ATLANTA (AP) Ride-hailing services such as Uber and Lyft, which connect riders with drivers by means of a smartphone app, will soon have to comply with some Georgia regulations under legislation signed Wednesday by Gov. Nathan Deal.
Surrounded by young Uber drivers in black T-shirts and Lyft drivers wearing pink, Deal signed into law House Bill 225, sponsored by Rep. Alan Powell, R-Hartwell, and House Bill 190, by Rep. Rich Golick, R-Smyrna.
Starting July 1, Deal said, the bills will protect riders as well as drivers and fill ``gaps'' in state law regarding insurance coverage and passenger safety in the for-hire industry, which includes taxis and limousines.
The bills also require ride-hailing companies to register with the Georgia Department of Public Safety.
The ride-hailing firms are being sued in some states by cab drivers and state officials, and they have battled regulators for years.
Georgia lawmakers approved the bills in the recent session but sponsors didn't get all they wanted, such as mandatory fingerprinting of drivers to ensure they don't have criminal records.
Uber, Lyft and other ride-hailing firms do their own background checks of drivers using private investigating companies that do not require driver fingerprints.
Powell has said repeatedly that no background check, regardless of its thoroughness, is good enough unless drivers are fingerprinted. The Georgia Bureau of Investigation and taxi and limousine associations also have taken that position.
Ride-hailing companies are fighting lawsuits in Atlanta and other cities from cab drivers, taxi and limousine companies.
They also face multiple regulatory and legislative challenges in other states.
Uber, for example, announced Tuesday it was pulling out of Kansas after the Legislature imposed new regulations on the company's services.
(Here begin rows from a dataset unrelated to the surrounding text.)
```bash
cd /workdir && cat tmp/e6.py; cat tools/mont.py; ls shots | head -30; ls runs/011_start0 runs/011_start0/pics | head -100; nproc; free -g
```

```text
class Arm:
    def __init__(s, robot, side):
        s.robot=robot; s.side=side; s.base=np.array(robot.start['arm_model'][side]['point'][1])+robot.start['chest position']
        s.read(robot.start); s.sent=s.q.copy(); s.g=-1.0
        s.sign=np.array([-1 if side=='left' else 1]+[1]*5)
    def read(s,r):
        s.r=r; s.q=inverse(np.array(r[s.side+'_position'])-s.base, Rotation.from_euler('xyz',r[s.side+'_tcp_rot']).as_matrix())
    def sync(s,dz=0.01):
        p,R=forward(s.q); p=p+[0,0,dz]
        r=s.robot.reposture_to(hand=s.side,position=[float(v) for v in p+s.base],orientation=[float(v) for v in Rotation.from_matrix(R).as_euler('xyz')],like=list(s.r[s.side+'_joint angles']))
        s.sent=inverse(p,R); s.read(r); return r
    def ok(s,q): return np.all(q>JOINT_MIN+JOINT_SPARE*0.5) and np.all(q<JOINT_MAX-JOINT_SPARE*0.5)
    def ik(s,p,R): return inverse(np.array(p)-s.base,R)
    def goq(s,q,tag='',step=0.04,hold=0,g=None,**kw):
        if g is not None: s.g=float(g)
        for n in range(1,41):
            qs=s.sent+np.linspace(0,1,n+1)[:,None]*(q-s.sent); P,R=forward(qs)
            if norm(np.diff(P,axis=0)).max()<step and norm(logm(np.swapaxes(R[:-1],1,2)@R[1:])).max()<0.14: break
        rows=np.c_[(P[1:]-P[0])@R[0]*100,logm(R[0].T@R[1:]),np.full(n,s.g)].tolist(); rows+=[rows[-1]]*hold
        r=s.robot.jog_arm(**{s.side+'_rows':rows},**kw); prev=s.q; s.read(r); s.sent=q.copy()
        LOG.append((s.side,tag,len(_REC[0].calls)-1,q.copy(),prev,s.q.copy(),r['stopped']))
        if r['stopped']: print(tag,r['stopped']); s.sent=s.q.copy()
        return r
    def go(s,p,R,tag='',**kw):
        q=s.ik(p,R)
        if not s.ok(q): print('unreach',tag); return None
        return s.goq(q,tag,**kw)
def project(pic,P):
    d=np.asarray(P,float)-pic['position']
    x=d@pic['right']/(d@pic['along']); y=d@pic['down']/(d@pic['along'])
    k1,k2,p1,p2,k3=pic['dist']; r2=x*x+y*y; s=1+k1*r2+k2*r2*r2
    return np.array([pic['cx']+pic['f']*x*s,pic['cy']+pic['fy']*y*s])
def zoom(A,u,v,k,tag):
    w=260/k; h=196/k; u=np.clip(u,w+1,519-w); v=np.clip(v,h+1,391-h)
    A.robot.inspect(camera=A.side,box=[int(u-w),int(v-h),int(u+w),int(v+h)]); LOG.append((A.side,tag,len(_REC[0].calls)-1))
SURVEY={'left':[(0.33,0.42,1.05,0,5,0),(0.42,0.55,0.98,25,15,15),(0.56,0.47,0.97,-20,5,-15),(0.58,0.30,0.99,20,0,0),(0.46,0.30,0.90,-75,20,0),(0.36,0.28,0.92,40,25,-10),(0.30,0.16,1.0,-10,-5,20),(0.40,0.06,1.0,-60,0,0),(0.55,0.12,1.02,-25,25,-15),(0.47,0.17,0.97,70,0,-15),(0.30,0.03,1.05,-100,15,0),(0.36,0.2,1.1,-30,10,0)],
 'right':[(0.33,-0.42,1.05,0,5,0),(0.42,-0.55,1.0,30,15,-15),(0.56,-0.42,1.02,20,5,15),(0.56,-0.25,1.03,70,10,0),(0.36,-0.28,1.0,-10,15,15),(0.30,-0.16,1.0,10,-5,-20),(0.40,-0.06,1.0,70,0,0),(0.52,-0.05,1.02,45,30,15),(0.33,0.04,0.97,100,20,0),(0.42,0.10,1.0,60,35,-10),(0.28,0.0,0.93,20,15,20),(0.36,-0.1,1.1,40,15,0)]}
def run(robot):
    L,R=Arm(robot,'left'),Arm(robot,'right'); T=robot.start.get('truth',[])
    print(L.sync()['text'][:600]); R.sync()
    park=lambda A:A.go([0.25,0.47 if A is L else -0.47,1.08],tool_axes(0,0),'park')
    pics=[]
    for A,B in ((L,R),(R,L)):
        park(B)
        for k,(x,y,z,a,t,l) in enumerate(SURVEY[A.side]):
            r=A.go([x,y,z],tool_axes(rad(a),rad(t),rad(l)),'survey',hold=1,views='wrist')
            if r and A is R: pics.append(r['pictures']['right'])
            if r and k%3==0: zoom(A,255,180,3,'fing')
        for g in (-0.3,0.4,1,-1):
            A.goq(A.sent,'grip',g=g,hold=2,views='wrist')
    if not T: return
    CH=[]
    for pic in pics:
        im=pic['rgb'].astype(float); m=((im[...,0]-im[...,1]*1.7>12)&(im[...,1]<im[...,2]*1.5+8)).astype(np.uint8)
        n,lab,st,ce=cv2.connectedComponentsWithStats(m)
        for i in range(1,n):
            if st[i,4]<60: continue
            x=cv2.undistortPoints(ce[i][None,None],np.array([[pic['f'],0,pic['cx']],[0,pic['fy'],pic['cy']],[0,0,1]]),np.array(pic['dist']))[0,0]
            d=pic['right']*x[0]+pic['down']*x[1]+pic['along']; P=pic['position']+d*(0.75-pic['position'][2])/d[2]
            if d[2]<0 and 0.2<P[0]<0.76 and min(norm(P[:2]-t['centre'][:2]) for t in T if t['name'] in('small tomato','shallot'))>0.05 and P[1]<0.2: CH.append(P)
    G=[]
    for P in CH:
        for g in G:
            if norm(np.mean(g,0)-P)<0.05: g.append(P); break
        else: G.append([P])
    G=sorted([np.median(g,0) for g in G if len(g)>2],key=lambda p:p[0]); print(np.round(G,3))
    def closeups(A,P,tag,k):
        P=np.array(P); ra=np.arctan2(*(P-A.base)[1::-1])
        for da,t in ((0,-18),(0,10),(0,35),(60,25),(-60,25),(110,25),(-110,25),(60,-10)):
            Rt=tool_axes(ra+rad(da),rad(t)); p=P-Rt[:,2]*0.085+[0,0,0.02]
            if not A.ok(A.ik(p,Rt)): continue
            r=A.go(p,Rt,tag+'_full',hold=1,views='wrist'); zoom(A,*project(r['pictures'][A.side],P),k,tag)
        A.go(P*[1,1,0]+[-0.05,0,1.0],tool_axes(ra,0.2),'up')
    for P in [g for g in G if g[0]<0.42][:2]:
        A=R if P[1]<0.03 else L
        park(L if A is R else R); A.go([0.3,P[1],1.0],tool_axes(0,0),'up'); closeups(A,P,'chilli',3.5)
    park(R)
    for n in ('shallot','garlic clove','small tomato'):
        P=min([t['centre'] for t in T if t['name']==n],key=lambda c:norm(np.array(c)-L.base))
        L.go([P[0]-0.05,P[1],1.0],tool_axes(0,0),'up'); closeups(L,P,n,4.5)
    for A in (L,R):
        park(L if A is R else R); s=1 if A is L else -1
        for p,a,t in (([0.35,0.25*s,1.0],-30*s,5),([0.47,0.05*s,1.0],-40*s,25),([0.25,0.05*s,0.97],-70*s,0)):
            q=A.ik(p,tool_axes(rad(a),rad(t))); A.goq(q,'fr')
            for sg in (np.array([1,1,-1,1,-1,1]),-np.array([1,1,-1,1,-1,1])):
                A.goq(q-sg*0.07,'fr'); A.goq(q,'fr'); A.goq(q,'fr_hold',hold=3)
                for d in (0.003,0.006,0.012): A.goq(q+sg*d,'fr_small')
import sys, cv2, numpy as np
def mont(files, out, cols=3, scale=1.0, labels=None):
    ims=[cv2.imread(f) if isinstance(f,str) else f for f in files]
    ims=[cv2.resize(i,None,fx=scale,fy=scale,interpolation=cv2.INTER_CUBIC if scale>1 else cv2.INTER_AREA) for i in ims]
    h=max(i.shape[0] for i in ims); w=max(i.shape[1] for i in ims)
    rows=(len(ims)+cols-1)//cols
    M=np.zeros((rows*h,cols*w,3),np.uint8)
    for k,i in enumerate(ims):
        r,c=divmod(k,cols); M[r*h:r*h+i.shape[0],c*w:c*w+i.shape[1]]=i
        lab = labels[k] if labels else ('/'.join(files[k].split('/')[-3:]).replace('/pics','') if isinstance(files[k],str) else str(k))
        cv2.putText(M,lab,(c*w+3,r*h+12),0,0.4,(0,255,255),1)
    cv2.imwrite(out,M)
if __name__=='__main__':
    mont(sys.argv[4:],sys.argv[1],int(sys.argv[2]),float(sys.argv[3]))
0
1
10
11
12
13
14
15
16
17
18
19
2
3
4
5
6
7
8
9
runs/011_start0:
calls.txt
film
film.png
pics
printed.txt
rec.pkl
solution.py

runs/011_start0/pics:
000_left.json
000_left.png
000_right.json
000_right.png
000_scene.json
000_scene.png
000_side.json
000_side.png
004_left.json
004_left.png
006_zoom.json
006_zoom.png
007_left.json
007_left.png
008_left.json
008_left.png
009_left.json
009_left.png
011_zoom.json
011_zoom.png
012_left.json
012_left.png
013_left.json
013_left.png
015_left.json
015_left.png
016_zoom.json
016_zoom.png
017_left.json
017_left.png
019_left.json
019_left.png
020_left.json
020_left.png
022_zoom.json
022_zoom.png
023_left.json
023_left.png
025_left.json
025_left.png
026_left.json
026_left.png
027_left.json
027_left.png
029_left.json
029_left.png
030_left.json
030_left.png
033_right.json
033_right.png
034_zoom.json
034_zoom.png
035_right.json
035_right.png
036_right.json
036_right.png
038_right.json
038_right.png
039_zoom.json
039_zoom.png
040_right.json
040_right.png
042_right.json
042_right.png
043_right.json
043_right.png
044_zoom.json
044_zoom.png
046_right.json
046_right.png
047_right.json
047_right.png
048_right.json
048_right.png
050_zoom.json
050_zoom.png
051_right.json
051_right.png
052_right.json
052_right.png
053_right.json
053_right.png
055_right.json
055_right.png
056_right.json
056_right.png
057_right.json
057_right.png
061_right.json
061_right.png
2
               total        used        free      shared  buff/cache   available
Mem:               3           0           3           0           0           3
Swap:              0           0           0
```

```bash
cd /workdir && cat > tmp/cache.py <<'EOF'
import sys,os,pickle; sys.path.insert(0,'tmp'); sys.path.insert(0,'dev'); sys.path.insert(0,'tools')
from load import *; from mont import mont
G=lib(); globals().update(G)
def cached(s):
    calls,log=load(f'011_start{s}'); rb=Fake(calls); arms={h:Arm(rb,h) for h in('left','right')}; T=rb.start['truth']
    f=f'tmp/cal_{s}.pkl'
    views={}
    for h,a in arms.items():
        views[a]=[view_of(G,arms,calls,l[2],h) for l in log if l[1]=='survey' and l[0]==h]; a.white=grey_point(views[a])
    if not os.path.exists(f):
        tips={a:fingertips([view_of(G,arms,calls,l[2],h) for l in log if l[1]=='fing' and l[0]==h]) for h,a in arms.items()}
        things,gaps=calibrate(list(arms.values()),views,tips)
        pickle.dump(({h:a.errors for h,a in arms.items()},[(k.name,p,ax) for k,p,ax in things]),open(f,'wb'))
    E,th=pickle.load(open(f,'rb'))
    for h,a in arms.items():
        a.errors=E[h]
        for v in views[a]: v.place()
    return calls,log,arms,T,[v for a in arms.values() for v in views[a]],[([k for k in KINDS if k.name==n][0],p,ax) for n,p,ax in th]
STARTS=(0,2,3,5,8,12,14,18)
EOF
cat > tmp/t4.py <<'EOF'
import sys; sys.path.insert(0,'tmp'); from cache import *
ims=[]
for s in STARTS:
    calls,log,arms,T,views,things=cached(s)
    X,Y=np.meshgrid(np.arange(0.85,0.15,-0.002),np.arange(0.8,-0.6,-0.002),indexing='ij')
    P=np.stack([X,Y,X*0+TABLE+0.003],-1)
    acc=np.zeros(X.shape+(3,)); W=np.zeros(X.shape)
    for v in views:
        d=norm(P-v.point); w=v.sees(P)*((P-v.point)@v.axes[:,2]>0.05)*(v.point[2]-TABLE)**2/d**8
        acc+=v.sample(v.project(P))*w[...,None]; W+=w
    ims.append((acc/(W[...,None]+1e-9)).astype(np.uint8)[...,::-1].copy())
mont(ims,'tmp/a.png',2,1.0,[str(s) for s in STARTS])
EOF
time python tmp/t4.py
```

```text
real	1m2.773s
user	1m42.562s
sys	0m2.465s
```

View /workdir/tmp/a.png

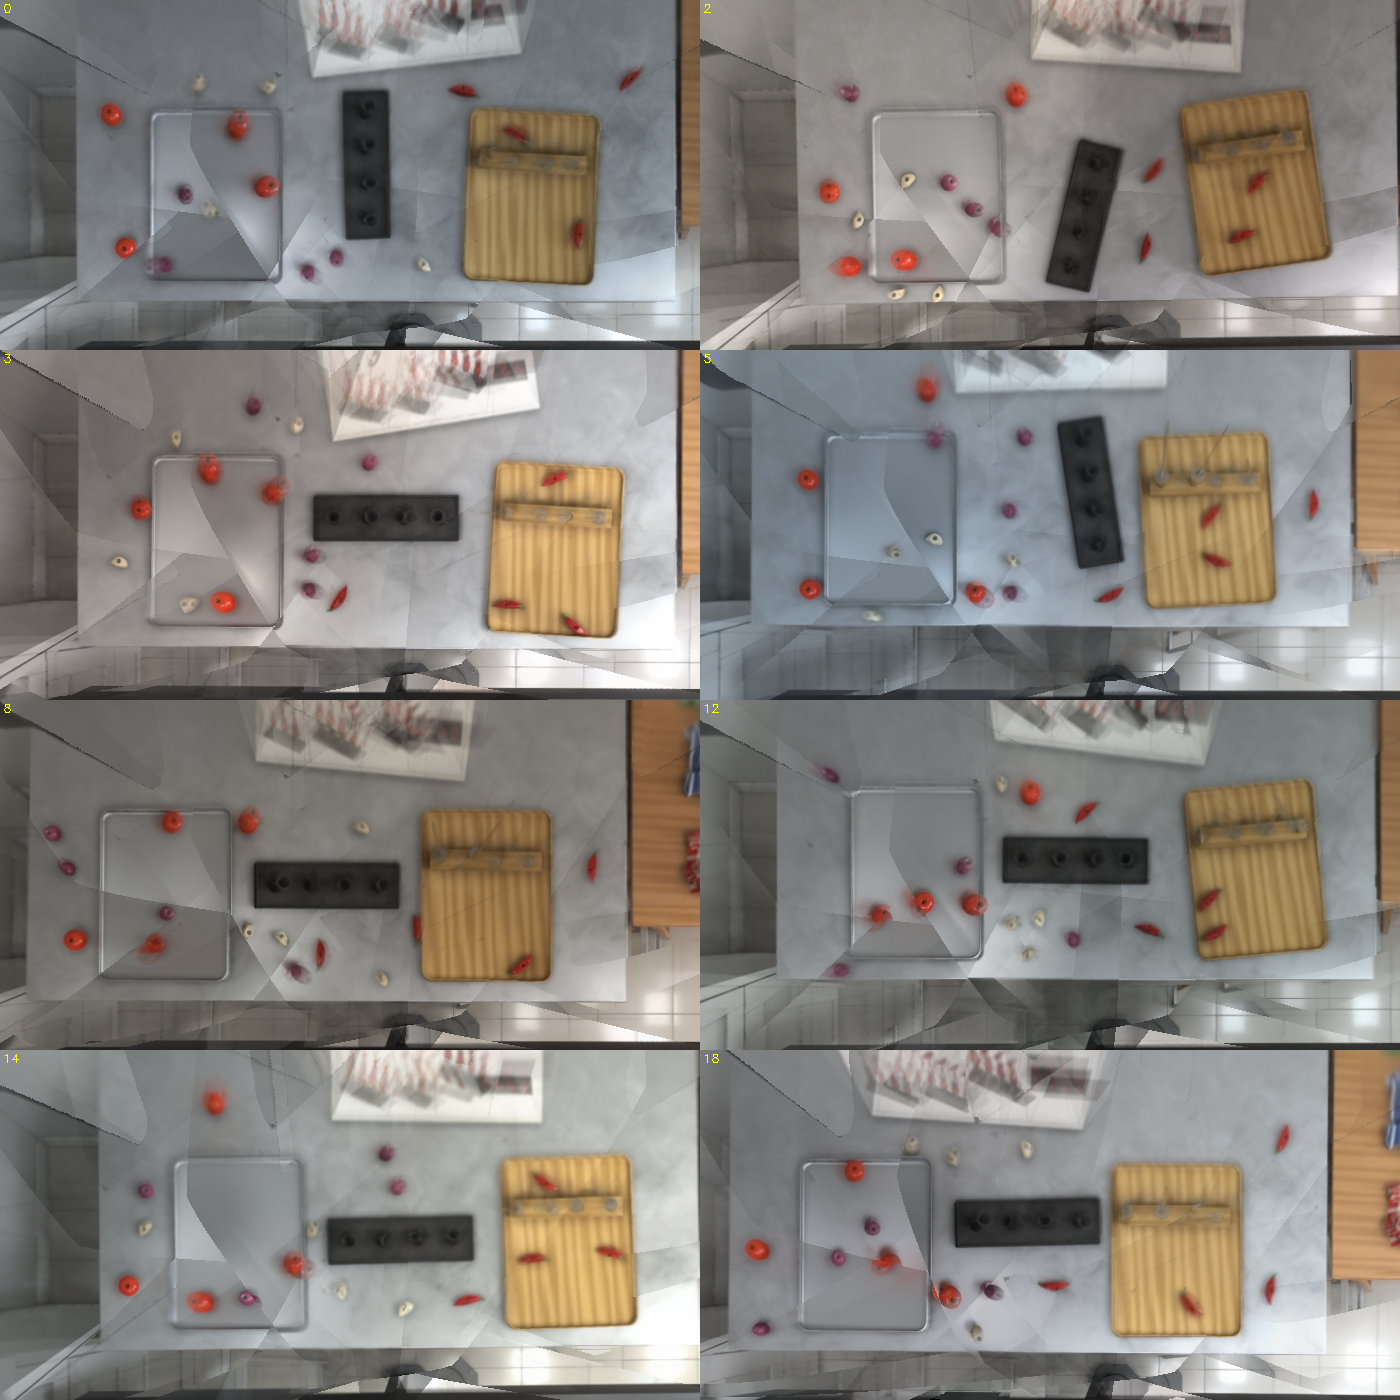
The company made the decision because of a measure requiring drivers to undergo background checks through the Kansas Bureau of Investigation. The Kansas Legislature also wanted Uber to hold additional auto insurance coverage for the period in which drivers have turned on the mobile app.
Georgia's new mandates require $1 million in insurance coverage to go into effect as soon as a driver and passenger strike a pick-up deal via smartphone apps.
Powell, who attended the bill-signing ceremony, has said ``you'd have to be crazy to employ people who haven't been fingerprinted because you'd only be one disaster away from being sued.''
Deal said that under current Georgia law, ``if a transportation network company decided to drop their insurance coverage for drivers, they would not be in violation of the state code and neither the insurance commissioner nor an effective consumer would have any recourse in the case of an accident. We are closing those wide gaps.''
He said the bills also bring ``clarity to improve the evolving marketplace for the protection of insurers, policyholders and businesses.''
He said it's important to make sure drivers are right for the job, and that consumers are assured they have safe drivers.
Deal said the two bills balance passenger safety with the industry's ``popular and innovative approach.''
Uber has said it has about 5,000 drivers, whom it calls driver-partners, in Georgia.